What is a non-compete clause?
Verified 07 May 2021 - Directorate for Legal and Administrative Information (Prime Minister)
The non-compete clause is a clause inserted in the employment contract. It is intended to limit the freedom of an employee to perform, after the termination of his contract, equivalent functions with a competitor or on his own account. To be valid, the clause must meet certain criteria.
The non-compete clause is not defined by law, but has been clarified by court decisions, i.e. byCase law.
In order to be applicable, the non-compete clause must satisfy certain defined cumulative criteria which determine its validity.
The clause must be written in the employment contract (or provided for in the collective agreement).
The clause is applicable only if it ensures the protection of the company's interests (for example, when the employee is in direct contact with customers).
It must not prevent the employee from finding a job elsewhere.
The non-compete clause shall apply to:
- Over time (its duration should not be excessive)
- In space (a geographical area must be provided)
- To a specifically targeted activity (e.g. hairdresser)
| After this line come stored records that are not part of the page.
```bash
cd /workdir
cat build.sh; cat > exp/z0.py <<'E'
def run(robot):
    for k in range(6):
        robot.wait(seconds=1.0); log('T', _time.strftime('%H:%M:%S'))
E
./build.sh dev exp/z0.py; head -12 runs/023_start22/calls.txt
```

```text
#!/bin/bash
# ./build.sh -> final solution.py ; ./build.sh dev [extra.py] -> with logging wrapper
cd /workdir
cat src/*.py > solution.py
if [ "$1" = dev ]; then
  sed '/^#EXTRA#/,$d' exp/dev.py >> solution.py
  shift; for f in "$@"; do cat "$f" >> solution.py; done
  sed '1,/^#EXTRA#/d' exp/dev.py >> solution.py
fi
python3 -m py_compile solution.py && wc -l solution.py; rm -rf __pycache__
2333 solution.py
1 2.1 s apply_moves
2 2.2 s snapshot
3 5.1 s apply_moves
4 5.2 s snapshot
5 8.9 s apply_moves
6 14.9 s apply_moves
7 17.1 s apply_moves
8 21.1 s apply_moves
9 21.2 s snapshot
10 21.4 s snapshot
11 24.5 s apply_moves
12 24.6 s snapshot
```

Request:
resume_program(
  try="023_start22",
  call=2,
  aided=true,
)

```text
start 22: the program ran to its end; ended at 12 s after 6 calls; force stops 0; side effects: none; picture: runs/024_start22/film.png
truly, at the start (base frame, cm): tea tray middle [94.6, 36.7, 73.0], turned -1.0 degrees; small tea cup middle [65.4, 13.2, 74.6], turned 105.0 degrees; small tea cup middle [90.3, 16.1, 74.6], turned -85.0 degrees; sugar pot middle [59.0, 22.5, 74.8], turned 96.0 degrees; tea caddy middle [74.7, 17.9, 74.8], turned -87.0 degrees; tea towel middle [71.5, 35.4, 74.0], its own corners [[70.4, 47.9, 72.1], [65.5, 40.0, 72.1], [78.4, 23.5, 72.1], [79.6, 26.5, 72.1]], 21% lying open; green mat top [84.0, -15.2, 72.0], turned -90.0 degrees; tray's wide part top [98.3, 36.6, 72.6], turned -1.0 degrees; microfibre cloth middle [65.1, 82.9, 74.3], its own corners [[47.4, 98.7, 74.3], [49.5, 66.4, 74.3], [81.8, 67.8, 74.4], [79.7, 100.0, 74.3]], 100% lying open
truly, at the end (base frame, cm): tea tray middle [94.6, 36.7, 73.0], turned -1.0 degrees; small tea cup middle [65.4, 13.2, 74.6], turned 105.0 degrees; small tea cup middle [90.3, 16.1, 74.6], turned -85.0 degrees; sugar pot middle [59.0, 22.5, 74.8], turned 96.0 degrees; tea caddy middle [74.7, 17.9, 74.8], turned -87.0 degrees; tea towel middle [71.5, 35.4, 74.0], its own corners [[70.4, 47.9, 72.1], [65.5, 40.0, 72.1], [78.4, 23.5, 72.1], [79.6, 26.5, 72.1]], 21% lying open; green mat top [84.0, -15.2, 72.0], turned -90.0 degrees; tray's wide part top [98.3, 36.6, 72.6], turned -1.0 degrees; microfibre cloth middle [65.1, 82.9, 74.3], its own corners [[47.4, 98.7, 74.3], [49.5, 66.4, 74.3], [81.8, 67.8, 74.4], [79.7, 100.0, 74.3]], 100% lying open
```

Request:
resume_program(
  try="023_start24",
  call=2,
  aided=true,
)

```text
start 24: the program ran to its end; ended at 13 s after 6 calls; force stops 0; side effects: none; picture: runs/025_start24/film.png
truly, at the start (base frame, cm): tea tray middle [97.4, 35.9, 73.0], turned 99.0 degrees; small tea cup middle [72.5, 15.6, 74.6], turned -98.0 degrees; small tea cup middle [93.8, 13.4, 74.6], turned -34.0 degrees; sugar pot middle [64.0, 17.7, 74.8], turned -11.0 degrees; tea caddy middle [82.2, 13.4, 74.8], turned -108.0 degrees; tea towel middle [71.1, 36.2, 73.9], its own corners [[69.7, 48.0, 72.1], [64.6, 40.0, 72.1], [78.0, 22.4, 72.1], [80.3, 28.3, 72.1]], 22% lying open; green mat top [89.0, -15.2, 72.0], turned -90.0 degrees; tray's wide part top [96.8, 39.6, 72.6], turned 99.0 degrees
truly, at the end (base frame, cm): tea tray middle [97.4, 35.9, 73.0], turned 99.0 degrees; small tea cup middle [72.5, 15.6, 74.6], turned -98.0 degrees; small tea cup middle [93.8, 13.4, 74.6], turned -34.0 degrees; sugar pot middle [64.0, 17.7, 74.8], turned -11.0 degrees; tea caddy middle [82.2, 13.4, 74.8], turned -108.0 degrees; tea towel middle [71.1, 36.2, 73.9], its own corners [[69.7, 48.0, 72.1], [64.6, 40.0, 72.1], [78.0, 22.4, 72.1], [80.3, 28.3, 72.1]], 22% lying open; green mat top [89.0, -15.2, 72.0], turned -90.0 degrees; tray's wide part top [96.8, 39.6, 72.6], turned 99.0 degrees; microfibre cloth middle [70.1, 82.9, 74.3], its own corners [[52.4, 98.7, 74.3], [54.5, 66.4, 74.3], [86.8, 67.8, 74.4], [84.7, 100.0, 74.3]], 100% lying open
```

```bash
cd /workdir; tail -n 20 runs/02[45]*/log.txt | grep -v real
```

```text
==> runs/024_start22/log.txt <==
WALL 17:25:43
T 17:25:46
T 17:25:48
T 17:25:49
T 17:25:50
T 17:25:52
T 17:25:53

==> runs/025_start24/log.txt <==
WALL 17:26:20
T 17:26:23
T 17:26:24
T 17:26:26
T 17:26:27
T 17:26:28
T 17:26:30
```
- If a financial contribution is foreseen
The financial compensation (or compensation) is paid by the employer to the employee who undertakes not to compete with his former employer at the end of his employment contract.
If the employee no longer complies with the clause, the employer may interrupt the payment of the consideration.
If one of these criteria is not met, the non-compete clause is invalid and entitles the holder to payment of damages to the employee.
Implementation
The non-compete clause shall apply to:
- on the actual date of termination of the contract (at the end of the period of notice)
- or on departure of the employee (in the case of waiver of notice)
The financial contribution is due if the non-competition clause is applicable (even if the employee is dismissed for serious misconduct or if he resigns).
This consideration may take the form of
- or capital
- or an annuity (i.e. a premium paid in one installment or periodically)
It must be paid after the termination of the contract of employment, not during its performance.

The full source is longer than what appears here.